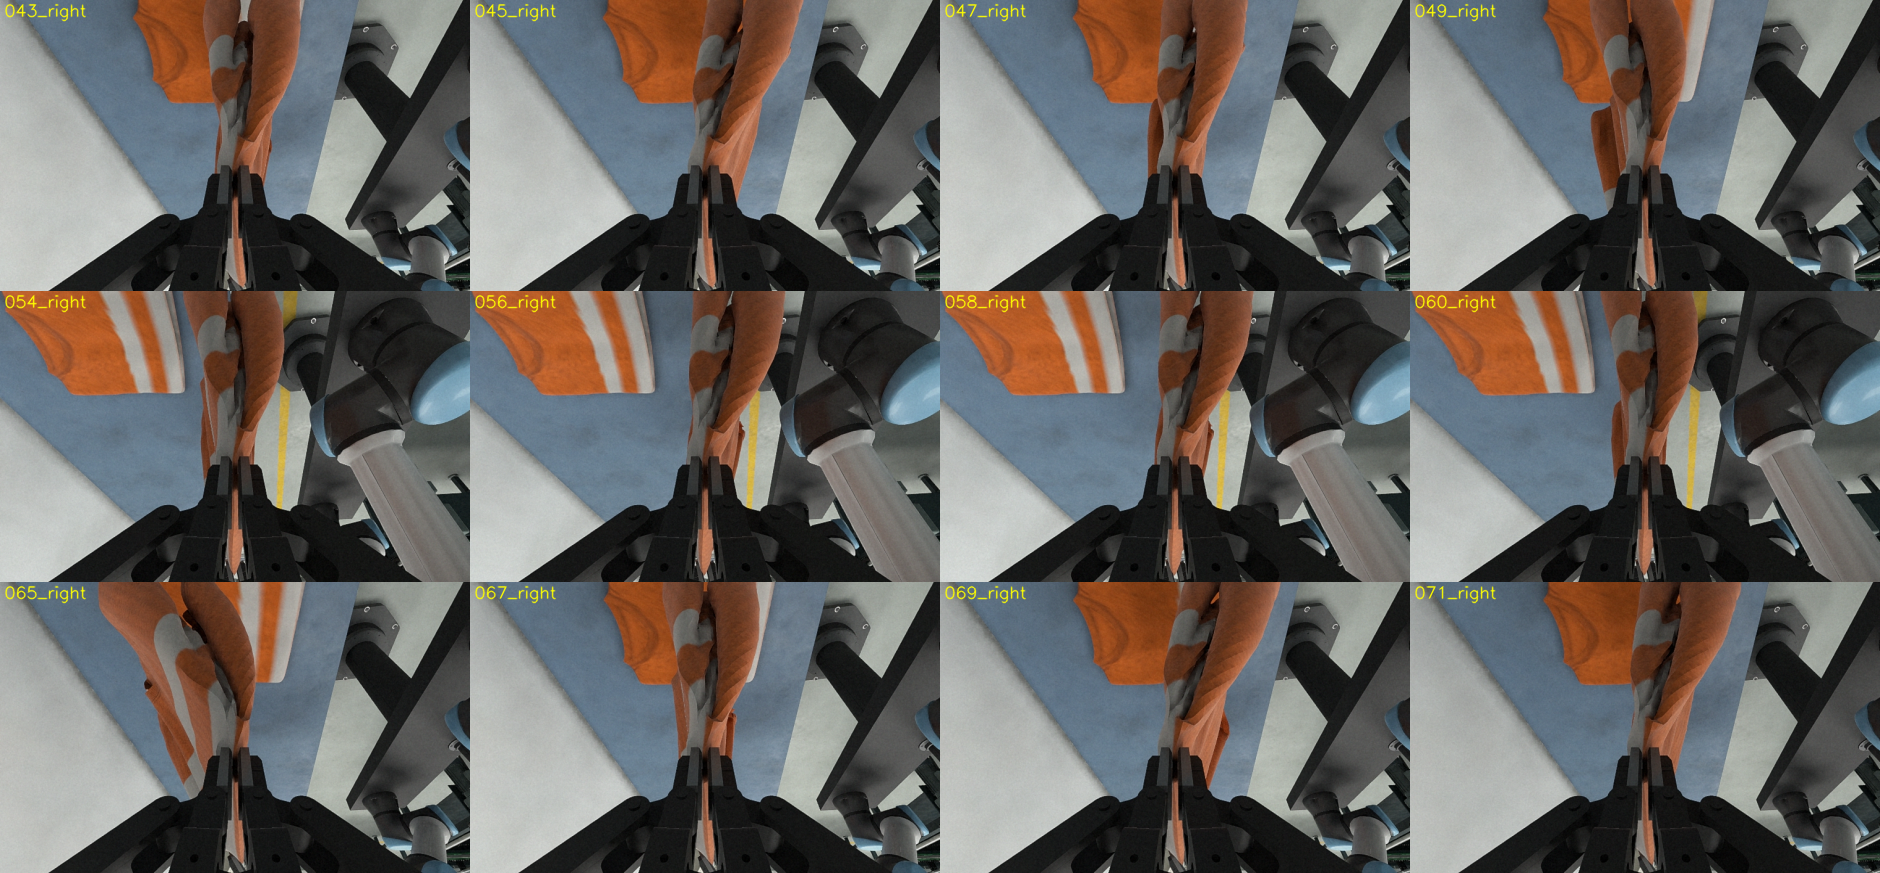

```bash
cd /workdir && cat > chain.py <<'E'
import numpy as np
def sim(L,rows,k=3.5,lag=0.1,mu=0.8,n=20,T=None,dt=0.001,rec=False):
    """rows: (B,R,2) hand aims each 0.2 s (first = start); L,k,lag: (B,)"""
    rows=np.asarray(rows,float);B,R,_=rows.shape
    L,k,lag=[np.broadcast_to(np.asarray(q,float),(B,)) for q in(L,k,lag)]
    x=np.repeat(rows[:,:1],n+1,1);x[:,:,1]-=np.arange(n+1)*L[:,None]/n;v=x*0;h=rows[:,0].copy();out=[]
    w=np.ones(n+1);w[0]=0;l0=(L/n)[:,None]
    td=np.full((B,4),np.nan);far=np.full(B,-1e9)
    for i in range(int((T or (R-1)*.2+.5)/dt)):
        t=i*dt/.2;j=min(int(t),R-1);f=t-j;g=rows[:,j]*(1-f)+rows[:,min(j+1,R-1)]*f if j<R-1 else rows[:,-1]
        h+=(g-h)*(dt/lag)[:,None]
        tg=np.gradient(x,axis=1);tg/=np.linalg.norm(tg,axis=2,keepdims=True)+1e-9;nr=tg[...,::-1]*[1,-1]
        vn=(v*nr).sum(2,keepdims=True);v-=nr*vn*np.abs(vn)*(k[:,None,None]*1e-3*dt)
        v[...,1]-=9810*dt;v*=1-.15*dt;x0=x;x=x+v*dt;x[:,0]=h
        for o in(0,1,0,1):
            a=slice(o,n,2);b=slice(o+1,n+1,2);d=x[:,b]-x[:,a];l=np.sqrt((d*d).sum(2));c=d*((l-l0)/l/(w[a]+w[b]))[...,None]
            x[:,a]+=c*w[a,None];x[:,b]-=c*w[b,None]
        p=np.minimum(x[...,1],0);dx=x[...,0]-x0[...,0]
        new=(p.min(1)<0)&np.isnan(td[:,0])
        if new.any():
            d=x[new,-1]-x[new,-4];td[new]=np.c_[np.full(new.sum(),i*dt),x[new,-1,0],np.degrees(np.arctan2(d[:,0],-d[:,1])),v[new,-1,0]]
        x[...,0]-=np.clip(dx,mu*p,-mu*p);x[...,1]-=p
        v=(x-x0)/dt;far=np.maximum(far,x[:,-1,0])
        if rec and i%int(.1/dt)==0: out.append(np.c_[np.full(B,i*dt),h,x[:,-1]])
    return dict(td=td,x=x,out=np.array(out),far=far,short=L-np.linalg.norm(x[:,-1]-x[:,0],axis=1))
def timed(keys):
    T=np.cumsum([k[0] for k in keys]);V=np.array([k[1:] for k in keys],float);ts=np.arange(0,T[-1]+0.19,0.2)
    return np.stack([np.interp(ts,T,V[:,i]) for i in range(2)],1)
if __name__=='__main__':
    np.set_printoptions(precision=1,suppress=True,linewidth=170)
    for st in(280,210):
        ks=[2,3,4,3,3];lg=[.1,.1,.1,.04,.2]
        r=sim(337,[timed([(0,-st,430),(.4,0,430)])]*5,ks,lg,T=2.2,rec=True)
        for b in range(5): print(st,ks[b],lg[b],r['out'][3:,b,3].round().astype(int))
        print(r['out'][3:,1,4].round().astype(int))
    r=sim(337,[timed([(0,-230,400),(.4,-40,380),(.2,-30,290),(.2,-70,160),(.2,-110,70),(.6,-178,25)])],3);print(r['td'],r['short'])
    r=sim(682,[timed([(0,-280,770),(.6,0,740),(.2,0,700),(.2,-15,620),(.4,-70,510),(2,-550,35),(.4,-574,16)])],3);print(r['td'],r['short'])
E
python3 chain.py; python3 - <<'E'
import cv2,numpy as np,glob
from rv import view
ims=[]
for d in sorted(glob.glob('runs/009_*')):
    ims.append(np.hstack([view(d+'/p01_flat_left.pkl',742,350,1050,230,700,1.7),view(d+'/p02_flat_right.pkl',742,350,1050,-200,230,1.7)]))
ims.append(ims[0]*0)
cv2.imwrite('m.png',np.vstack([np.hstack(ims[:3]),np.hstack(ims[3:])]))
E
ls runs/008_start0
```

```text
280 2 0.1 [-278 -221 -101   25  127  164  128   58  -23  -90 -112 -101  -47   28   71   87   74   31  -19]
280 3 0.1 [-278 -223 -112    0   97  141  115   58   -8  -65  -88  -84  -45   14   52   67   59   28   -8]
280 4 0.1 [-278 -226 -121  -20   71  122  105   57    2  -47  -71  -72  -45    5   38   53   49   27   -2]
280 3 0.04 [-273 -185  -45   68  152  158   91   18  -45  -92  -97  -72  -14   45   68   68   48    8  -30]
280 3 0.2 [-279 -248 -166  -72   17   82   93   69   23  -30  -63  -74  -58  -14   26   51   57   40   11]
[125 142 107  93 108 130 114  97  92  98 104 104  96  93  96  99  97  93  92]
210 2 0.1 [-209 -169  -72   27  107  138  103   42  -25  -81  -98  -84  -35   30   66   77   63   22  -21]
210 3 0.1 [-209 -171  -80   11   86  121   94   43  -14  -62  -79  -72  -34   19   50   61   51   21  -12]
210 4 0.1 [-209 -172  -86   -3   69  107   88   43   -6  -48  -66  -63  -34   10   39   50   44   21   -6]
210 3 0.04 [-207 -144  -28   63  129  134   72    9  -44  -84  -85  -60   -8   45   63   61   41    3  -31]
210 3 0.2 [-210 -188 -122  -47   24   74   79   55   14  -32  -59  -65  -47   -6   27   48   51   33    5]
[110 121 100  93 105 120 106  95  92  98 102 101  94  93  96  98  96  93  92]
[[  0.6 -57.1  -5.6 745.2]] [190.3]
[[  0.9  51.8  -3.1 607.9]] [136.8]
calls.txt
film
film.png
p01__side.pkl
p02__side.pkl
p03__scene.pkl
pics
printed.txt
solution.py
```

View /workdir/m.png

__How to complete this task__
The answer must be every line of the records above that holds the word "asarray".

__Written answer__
    rows=np.asarray(rows,float);B,R,_=rows.shape
    L,k,lag=[np.broadcast_to(np.asarray(q,float),(B,)) for q in(L,k,lag)]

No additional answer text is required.